Nonetheless, the crowd was partying like it was 2009. At one of the music stages set in the middle of a closed street, they started playing Michael Jackson. This was probably the most energetic moment of the night. People all around were compelled to try an MJ move or two, maybe start saying “Jamon!” to a nearby friend, or doing some trademark crotch thrusts. As soon as the DJ’s Jackson tribute ended, people calmed back down and went back to their usual dance moves. Right then I knew MJ still had it in him.

On that note, Happy 4th of July weekend! Now, some patriotic poliPicks!

  • The Joy of Absorption: With the craziness surrounding us 24/7, it may be time to try out some yoga, reading, writing or all of the above to keep us in the moment.
  • Happinomics: Talking to strangers is a win-win. If only someone would get it started.
  • And in Iran…: The blame continues. Now the people at fault for the “poisoning of the people” (i.e. protesting against a stolen election) are British Embassy workers. Who’s next? The lady around the corner that sows people’s pants?
  • Who Wants to be a Believer? A new Turkish game show will try to convert some atheists into either a Muslim, a Buddhist, a Christian, or a Jew. No word yet if Scientology is scheduled for season 2.
  • Look down: Chicago’s Sears Tower wants you to squeal like a little girl:
  • Minnesotans for Bachmann Unite! The most colorful and frightening Congresswoman out there, Michele Bachmann (R-MN), hasn’t ruled out running for governor yet.
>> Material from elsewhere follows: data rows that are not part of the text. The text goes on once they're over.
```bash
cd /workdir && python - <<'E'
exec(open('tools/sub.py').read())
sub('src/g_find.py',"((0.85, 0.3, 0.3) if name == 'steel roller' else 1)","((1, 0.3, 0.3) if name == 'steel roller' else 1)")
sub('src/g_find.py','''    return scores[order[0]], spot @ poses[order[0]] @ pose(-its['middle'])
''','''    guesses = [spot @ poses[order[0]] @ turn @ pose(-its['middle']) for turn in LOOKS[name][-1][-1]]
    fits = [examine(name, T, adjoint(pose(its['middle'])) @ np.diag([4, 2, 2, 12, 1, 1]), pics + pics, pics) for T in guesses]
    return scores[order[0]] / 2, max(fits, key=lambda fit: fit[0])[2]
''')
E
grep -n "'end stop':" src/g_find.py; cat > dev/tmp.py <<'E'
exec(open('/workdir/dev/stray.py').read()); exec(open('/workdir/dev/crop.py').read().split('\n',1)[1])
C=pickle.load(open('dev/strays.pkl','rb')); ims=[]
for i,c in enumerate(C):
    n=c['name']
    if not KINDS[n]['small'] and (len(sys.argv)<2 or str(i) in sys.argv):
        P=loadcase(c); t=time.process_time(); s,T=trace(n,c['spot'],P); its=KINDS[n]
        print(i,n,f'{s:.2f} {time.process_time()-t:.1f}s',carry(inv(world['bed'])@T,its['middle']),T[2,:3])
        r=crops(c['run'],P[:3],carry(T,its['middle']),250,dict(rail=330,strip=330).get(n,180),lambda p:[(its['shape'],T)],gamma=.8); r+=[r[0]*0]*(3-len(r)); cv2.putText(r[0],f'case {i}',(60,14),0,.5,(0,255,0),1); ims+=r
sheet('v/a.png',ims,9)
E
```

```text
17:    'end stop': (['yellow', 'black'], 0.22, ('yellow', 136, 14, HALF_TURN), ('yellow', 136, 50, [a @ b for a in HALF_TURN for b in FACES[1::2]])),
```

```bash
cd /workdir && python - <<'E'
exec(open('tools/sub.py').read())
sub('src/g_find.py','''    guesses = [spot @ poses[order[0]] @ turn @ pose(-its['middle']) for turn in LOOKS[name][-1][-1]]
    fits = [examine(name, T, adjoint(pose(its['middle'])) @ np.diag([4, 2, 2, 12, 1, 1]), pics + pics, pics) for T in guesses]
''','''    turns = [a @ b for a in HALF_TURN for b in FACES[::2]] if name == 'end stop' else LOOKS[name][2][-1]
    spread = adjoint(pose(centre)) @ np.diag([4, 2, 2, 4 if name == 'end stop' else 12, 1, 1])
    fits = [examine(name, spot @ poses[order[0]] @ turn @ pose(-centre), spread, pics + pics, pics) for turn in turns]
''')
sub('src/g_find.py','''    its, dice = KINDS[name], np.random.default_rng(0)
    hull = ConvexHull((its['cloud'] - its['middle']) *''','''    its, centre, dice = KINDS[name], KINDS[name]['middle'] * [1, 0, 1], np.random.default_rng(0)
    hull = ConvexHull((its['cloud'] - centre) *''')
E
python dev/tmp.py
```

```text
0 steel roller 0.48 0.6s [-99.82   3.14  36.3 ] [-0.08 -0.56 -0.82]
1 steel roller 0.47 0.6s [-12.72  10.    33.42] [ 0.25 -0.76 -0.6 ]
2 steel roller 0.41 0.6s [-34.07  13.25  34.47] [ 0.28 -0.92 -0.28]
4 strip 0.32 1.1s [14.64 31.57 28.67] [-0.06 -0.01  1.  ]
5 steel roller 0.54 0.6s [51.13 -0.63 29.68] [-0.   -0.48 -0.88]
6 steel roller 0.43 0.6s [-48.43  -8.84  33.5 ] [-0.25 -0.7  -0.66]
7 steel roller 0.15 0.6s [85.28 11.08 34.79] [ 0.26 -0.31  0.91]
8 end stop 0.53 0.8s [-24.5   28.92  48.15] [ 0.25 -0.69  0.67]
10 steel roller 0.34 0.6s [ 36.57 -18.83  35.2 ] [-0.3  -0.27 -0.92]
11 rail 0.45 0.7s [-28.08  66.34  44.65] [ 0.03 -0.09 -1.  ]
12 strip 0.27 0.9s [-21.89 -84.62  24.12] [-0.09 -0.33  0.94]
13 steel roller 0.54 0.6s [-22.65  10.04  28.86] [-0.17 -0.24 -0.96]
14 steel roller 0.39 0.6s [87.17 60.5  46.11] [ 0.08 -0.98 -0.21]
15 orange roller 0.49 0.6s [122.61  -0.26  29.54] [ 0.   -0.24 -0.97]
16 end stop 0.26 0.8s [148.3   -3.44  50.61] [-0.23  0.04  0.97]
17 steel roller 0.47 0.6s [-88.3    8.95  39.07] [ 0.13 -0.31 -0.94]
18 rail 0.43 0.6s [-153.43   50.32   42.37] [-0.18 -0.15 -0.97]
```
Be a patriot and visit her (mock) site.
  • WashPo misbehaving: Who knew charging people to get inside access to government officials and your top editors and writers would be frowned upon.
  • Tweet of the day: Brought to you by author Ayelet Waldman, @ayeletw

Is your love as profound as that of the governor of South Carolina? One can only dream.

Here is a great idea: follow me on Twitter, @jzippy

Bonne (4th of July) weekend!



19 Jun


Welcome to another set of poliPicks! I am sure you were eagerly awaiting the bag of goodies I have for your weekend, so lets not waste anytime and get down to it.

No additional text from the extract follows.